Notably, the currency has seen a parabolic trend over the past few weeks. This rapid rise may trigger a pullback as market dynamics try to rebalance. The absence of such a pullback so far has been surprising, but the Federal Reserve’s decision at its meeting on Wednesday could catalyze a market shock that could potentially lead to a correction. The market currently seems to assume that the Australian dollar will continue to rise; a perception that could be misleading given the Federal Reserve tendency to slightly overexcite the market. However, the market’s reaction to the Federal Reserve’s attempts to steer its course has historically been unpredictable, making the outcome uncertain.

Support for the Australian dollar can be found at the 200-day EMA, near the 0.6750 level. Should the currency break below this point, a decline down to the 0.66 level, the previous consolidation area, becomes likely. Conversely, if the Australian dollar manages to climb above the 0.68 level, the prospect of reaching the 0.70 level is increasingly likely. A break of this point would signal an aggressive uptrend.

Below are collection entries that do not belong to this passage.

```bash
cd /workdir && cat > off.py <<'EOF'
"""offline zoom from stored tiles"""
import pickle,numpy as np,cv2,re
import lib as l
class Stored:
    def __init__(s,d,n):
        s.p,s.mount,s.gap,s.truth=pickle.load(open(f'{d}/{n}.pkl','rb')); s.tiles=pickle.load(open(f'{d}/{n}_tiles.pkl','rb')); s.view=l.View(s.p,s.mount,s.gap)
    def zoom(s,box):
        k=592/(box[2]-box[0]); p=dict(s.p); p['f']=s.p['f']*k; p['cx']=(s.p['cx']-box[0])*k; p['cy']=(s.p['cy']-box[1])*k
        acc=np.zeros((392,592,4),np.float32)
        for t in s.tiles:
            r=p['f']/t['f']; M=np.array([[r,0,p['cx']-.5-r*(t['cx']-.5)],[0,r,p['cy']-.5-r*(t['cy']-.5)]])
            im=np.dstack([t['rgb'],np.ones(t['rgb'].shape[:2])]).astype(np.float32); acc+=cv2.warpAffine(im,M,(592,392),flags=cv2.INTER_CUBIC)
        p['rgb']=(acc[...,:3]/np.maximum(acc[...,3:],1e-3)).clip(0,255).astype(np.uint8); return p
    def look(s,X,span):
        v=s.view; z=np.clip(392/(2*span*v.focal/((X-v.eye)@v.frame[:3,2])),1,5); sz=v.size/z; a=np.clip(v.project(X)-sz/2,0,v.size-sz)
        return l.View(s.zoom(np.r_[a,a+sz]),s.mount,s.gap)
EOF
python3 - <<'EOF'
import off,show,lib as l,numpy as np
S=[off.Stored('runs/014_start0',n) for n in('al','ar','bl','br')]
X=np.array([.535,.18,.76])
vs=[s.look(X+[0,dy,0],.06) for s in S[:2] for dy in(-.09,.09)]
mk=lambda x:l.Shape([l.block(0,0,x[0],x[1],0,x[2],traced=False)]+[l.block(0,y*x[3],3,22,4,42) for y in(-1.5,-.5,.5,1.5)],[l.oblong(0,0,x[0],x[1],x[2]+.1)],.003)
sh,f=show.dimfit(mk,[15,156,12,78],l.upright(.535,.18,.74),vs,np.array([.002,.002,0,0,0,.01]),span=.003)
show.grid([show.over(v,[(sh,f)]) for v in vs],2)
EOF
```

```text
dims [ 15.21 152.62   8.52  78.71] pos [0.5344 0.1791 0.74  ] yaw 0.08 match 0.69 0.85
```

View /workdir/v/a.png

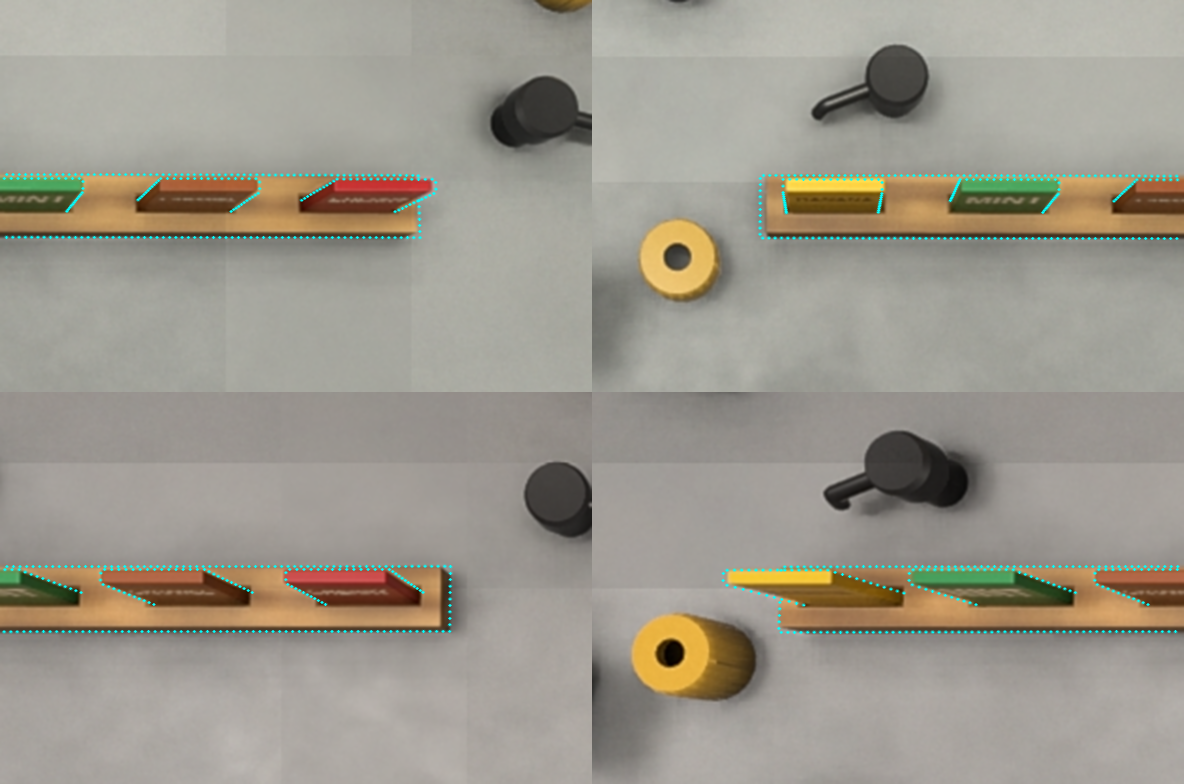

Ultimately, the current state suggests a scenario full of extreme noise. Caution is therefore advised for traders and investors navigating the forex market during these volatile times. The Australian dollar’s performance in the coming days will largely depend on the Federal Reserve’s actions and the market’s reaction to those actions. As always in the world of FX, it may be crucial to pay close attention to the announcements in the coming days.